Die Erfahrungen von Yusuf und Mahamud über ihre Flucht nach Österreich zeigen die Wege vieler anderer tausender Flüchtlinge aus Afrika. "Von Mogadischu kam ich über den Iran in die Türkei, danach nach Serbien, Ungarn und später nach Österreich. In meiner Zeit in der Türkei hatte ich niemanden, der mir geholfen hätte. Die größten Probleme hatte ich in Griechenland. Manchmal wusstest du einfach nicht, wo du einen Platz zum Schlafen finden konntest. Zwei Monate habe ich im Freien geschlafen", sagt Musa Mohamed Yusuf.
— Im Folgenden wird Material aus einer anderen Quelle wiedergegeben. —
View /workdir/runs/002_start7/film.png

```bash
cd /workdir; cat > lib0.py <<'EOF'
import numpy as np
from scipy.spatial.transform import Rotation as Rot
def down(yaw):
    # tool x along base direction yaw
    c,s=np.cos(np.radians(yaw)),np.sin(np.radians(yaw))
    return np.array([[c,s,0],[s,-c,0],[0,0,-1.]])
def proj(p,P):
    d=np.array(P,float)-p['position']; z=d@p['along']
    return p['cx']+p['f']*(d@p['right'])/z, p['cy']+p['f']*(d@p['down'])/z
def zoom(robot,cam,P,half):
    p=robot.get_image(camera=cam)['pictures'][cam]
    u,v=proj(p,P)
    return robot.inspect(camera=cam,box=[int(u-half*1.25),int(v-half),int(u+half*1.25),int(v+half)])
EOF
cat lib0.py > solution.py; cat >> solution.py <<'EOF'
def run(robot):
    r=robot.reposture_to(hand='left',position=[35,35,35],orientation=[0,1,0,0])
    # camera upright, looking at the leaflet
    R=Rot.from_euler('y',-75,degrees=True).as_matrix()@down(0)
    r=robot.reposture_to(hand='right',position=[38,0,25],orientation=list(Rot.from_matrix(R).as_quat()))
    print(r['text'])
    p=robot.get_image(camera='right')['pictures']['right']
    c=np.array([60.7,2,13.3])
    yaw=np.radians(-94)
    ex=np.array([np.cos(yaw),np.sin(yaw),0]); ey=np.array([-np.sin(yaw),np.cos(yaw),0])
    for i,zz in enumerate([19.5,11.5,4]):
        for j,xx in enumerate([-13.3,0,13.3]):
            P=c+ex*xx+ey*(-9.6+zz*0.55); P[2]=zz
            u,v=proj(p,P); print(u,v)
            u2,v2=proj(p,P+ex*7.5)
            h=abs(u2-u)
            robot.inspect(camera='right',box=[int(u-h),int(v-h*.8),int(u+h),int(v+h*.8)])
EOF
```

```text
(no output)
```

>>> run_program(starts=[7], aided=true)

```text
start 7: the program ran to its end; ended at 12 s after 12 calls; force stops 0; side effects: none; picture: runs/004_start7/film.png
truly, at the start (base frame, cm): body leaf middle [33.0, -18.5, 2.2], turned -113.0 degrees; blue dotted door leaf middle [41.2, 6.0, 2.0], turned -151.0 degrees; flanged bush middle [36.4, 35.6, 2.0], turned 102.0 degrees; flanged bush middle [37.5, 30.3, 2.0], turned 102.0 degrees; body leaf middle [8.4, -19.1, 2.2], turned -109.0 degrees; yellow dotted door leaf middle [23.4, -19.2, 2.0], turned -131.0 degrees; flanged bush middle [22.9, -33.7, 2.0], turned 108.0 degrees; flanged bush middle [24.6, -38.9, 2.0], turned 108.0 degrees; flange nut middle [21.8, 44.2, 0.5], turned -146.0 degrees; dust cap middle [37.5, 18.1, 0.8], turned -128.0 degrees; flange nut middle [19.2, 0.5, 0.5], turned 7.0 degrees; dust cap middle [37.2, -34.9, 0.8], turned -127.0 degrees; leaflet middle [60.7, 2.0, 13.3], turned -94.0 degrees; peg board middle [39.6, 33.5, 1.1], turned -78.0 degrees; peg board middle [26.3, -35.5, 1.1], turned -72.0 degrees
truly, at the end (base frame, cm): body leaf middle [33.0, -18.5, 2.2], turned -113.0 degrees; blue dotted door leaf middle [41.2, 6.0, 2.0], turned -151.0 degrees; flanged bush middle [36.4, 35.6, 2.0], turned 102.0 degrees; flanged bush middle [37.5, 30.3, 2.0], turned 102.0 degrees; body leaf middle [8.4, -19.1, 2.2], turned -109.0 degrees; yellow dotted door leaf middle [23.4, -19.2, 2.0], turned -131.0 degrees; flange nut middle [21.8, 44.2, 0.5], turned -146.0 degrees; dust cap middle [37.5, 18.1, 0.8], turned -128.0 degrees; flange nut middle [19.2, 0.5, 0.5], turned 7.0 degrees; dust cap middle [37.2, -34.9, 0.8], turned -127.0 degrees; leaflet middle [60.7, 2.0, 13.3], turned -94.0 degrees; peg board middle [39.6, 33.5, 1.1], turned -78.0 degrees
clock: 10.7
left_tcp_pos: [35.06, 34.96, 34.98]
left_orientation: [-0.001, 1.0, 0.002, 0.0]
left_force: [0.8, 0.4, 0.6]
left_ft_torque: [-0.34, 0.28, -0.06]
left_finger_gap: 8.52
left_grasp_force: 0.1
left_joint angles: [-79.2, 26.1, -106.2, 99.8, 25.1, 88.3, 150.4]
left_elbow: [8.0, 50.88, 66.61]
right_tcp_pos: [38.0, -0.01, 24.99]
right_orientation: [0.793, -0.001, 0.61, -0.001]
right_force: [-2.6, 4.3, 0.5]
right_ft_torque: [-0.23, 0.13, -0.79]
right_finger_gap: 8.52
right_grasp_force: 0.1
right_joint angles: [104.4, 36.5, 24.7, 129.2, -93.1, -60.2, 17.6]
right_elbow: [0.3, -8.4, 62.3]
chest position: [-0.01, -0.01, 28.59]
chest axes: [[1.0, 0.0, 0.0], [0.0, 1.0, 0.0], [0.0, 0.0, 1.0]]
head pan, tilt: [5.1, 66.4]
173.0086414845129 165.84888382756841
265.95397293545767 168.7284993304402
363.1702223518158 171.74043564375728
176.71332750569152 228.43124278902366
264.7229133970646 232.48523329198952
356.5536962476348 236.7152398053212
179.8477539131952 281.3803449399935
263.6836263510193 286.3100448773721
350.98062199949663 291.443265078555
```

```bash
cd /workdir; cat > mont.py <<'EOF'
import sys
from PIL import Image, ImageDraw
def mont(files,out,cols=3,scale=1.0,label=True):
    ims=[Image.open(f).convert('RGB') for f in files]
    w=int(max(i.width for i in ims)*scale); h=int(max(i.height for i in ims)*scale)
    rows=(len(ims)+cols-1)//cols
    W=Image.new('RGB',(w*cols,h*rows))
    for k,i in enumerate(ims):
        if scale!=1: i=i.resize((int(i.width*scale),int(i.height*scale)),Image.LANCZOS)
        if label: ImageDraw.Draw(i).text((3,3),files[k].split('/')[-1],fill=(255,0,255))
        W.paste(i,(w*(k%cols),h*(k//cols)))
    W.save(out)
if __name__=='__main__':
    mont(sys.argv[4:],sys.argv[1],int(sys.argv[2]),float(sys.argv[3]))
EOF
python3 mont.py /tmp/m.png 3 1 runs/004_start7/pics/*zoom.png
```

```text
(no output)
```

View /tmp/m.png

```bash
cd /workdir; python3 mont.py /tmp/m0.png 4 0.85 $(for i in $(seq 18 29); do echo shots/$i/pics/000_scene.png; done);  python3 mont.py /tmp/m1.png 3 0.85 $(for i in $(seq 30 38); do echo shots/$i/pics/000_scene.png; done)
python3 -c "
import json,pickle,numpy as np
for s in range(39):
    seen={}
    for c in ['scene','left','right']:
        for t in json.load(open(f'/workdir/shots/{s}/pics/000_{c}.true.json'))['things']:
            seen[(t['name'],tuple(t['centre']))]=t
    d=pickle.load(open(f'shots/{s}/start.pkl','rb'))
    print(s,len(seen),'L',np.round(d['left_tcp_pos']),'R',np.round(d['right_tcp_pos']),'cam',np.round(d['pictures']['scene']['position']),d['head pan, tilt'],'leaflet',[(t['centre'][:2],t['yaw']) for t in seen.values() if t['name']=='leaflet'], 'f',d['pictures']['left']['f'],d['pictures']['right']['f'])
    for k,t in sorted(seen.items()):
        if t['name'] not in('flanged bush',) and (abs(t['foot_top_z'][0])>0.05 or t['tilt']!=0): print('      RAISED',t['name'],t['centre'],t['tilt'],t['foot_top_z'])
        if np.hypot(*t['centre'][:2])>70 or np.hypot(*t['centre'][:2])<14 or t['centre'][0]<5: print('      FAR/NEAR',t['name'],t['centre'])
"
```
Abenteuerlich erscheint die Geschichte von Mohammad Mahamud über seine Flucht nach Österreich: "Mit einem Schlauchboot bin ich in den Jemen geflohen. Danach durch die Wüste nach Libyen. Libysche Soldaten haben mich gekidnappt und ich musste dreitausend Dollar bezahlen."

Die Flucht als Erpressungsfalle: "Wenn du gefasst wirst, musst du deine Familie anrufen, damit sie dir Geld überweisen, dann bleibst du am Leben. Wenn du aber kein Geld hast, dann stirbst du dort", erzählt der junge Mann über die Geschäfte mit der Flucht. Gleichzeitig bringt Dallah Ahmed die Situation auf den Punkt: "Als Fremder in Libyen bist du ein Geschäft, du bist ein Selbstbedienungsladen. Jeder kommt und nimmt etwas von dir."

Zu seinem neuen Leben in Österreich macht sich Dallah Ahmed viele Gedanken: "Österreich gefällt mir sehr gut. Du hast viele Fragen im Kopf und dabei bist du ein Mensch, der etwas tun möchte. Immer wieder warten. Samstag, Sonntag, unter der Woche alles ist gleich und es gibt keinen Unterschied."

Way of Hope

Gemeinsam mit Fery Berger wollen die drei jungen Flüchtlinge den Menschen in Somalia helfen. Daher gründeten sie "Way of Hope for Somalia", um Geld für von der UNICEF gestaltete Projekte zu sammeln und den Menschen vor Ort eine Perspektive zu geben.

Pläne für die Zukunft gehen auch Dallah Ahmed ständig durch den Kopf: "Zuerst möchte ich meine Sprache verbessern. Dann würde ich gerne eine Arbeit oder eine Ausbildung beginnen. Als Kind war mein Traum Sprachen zu studieren. Aber es schaut im Moment nicht so gut aus." Anfang dieser Woche hat Ahmed seinen Asylbescheid erhalten: negativ.